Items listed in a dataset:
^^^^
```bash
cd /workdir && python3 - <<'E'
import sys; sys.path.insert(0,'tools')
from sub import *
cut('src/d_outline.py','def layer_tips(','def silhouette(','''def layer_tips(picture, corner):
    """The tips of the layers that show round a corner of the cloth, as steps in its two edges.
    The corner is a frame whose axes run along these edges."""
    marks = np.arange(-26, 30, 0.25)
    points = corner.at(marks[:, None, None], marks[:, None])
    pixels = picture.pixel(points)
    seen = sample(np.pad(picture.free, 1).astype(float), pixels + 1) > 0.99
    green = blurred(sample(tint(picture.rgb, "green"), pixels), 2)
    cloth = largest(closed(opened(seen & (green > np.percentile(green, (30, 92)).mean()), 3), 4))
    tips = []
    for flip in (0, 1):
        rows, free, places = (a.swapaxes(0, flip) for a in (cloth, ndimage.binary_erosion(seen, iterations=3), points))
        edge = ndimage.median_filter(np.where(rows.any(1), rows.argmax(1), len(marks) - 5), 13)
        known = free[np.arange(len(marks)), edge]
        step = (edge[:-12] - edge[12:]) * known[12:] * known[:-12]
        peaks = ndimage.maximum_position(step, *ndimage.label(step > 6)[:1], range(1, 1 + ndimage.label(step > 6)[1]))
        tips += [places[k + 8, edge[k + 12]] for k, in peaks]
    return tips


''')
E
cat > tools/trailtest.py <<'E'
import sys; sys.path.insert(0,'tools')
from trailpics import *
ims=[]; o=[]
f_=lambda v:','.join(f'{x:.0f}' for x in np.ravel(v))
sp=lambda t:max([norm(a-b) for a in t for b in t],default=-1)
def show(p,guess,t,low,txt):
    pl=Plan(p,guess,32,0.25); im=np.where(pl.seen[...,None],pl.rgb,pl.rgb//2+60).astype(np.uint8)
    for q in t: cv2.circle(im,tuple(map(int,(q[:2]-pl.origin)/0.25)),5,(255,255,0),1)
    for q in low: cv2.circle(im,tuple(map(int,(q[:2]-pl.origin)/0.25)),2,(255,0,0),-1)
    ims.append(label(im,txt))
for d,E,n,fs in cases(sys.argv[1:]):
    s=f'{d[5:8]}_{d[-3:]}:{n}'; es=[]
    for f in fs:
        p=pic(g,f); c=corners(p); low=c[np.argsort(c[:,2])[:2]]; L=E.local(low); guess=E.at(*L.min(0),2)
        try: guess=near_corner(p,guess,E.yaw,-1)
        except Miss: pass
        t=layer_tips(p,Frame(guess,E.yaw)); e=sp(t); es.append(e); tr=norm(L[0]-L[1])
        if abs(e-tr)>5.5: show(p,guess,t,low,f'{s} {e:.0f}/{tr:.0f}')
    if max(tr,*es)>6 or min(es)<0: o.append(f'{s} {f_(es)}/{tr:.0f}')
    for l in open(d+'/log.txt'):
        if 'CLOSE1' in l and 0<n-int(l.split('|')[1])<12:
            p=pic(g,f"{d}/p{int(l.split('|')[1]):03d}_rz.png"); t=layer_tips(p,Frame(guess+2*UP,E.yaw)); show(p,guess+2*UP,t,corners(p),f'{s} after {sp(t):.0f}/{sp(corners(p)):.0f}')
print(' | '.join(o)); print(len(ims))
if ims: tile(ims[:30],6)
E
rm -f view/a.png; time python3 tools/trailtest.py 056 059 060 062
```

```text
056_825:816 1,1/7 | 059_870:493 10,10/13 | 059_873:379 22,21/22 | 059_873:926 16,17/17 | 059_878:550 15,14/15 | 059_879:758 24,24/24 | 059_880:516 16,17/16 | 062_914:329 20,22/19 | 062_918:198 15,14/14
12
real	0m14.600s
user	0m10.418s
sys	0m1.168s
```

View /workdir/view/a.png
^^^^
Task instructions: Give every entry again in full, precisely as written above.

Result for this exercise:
```bash
cd /workdir && python3 - <<'E'
import sys; sys.path.insert(0,'tools')
from sub import *
cut('src/d_outline.py','def layer_tips(','def silhouette(','''def layer_tips(picture, corner):
    """The tips of the layers that show round a corner of the cloth, as steps in its two edges.
    The corner is a frame whose axes run along these edges."""
    marks = np.arange(-26, 30, 0.25)
    points = corner.at(marks[:, None, None], marks[:, None])
    pixels = picture.pixel(points)
    seen = sample(np.pad(picture.free, 1).astype(float), pixels + 1) > 0.99
    green = blurred(sample(tint(picture.rgb, "green"), pixels), 2)
    cloth = largest(closed(opened(seen & (green > np.percentile(green, (30, 92)).mean()), 3), 4))
    tips = []
    for flip in (0, 1):
        rows, free, places = (a.swapaxes(0, flip) for a in (cloth, ndimage.binary_erosion(seen, iterations=3), points))
        edge = ndimage.median_filter(np.where(rows.any(1), rows.argmax(1), len(marks) - 5), 13)
        known = free[np.arange(len(marks)), edge]
        step = (edge[:-12] - edge[12:]) * known[12:] * known[:-12]
        peaks = ndimage.maximum_position(step, *ndimage.label(step > 6)[:1], range(1, 1 + ndimage.label(step > 6)[1]))
        tips += [places[k + 8, edge[k + 12]] for k, in peaks]
    return tips


''')
E
cat > tools/trailtest.py <<'E'
import sys; sys.path.insert(0,'tools')
from trailpics import *
ims=[]; o=[]
f_=lambda v:','.join(f'{x:.0f}' for x in np.ravel(v))
sp=lambda t:max([norm(a-b) for a in t for b in t],default=-1)
def show(p,guess,t,low,txt):
    pl=Plan(p,guess,32,0.25); im=np.where(pl.seen[...,None],pl.rgb,pl.rgb//2+60).astype(np.uint8)
    for q in t: cv2.circle(im,tuple(map(int,(q[:2]-pl.origin)/0.25)),5,(255,255,0),1)
    for q in low: cv2.circle(im,tuple(map(int,(q[:2]-pl.origin)/0.25)),2,(255,0,0),-1)
    ims.append(label(im,txt))
for d,E,n,fs in cases(sys.argv[1:]):
    s=f'{d[5:8]}_{d[-3:]}:{n}'; es=[]
    for f in fs:
        p=pic(g,f); c=corners(p); low=c[np.argsort(c[:,2])[:2]]; L=E.local(low); guess=E.at(*L.min(0),2)
        try: guess=near_corner(p,guess,E.yaw,-1)
        except Miss: pass
        t=layer_tips(p,Frame(guess,E.yaw)); e=sp(t); es.append(e); tr=norm(L[0]-L[1])
        if abs(e-tr)>5.5: show(p,guess,t,low,f'{s} {e:.0f}/{tr:.0f}')
    if max(tr,*es)>6 or min(es)<0: o.append(f'{s} {f_(es)}/{tr:.0f}')
    for l in open(d+'/log.txt'):
        if 'CLOSE1' in l and 0<n-int(l.split('|')[1])<12:
            p=pic(g,f"{d}/p{int(l.split('|')[1]):03d}_rz.png"); t=layer_tips(p,Frame(guess+2*UP,E.yaw)); show(p,guess+2*UP,t,corners(p),f'{s} after {sp(t):.0f}/{sp(corners(p)):.0f}')
print(' | '.join(o)); print(len(ims))
if ims: tile(ims[:30],6)
E
rm -f view/a.png; time python3 tools/trailtest.py 056 059 060 062
```

```text
056_825:816 1,1/7 | 059_870:493 10,10/13 | 059_873:379 22,21/22 | 059_873:926 16,17/17 | 059_878:550 15,14/15 | 059_879:758 24,24/24 | 059_880:516 16,17/16 | 062_914:329 20,22/19 | 062_918:198 15,14/14
12
real	0m14.600s
user	0m10.418s
sys	0m1.168s
```

View /workdir/view/a.png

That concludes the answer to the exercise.